In this regard, compatibility with ‘smart’ devices factors large in a control system upgrade. Many smart control systems work across all popular mobile devices and are compatible with home automation systems like Nest and voice-activated products such as Amazon Alexa.
Everyone is a winner
A smart control system is a win-win-win for the retail aftermarket sector, the trade, and the consumer. Pool and hot tub retailers and their customers have waited too long for an affordable, easy-to-use smart control system, especially when it pays for itself.
Time is money, and for technicians, as the more customers they see, the more they can service, and the more money they can make. The more time a technician has to spend on a single jobsite, means less money.

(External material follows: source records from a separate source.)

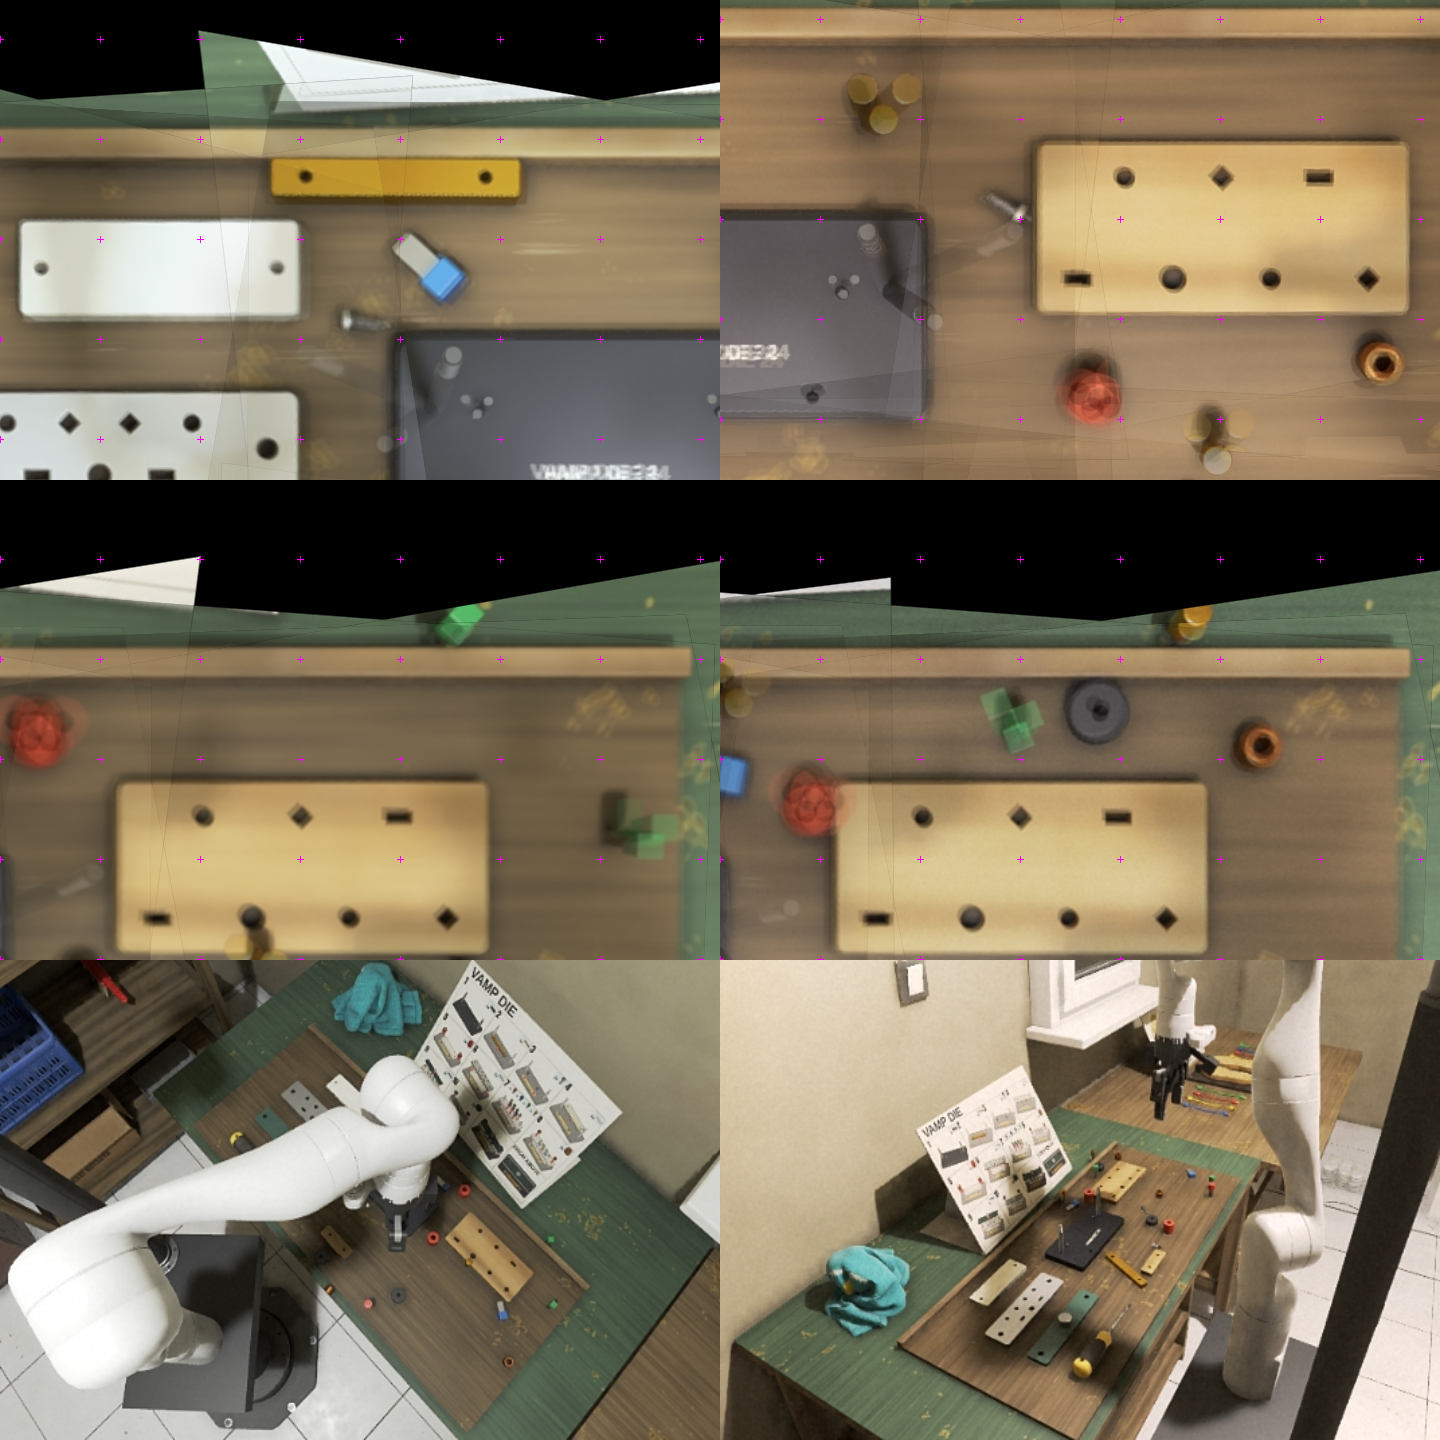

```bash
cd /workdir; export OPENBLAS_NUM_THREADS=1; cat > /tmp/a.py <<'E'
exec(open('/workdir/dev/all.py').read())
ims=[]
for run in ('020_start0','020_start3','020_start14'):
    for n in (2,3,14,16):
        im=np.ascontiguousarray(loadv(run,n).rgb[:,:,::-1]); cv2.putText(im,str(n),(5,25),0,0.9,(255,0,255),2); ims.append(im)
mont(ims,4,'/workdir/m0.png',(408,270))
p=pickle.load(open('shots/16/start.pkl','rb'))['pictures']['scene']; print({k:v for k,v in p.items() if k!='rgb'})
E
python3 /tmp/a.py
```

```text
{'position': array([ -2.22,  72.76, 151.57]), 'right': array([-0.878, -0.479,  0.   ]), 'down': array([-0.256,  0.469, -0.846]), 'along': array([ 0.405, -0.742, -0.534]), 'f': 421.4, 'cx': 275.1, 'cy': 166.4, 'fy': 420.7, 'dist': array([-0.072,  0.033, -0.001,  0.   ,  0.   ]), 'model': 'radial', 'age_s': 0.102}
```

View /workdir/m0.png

As a result, the ease and speed at which a technician can set-up a VSP with a smart controller has really resonated within the industry.
This technology is a straightforward proposition and service technicians do not have to spend a lot of time selling it—especially since the market has been shifting towards VSPs. Now, without having to spend much more money, the homeowner can also get remote control capabilities. They are not putting a hard sell on the homeowner and taking up time. Instead, service technicians are able to do something they have not been able to do before, which is the ability to introduce new technology where it previously did not exist.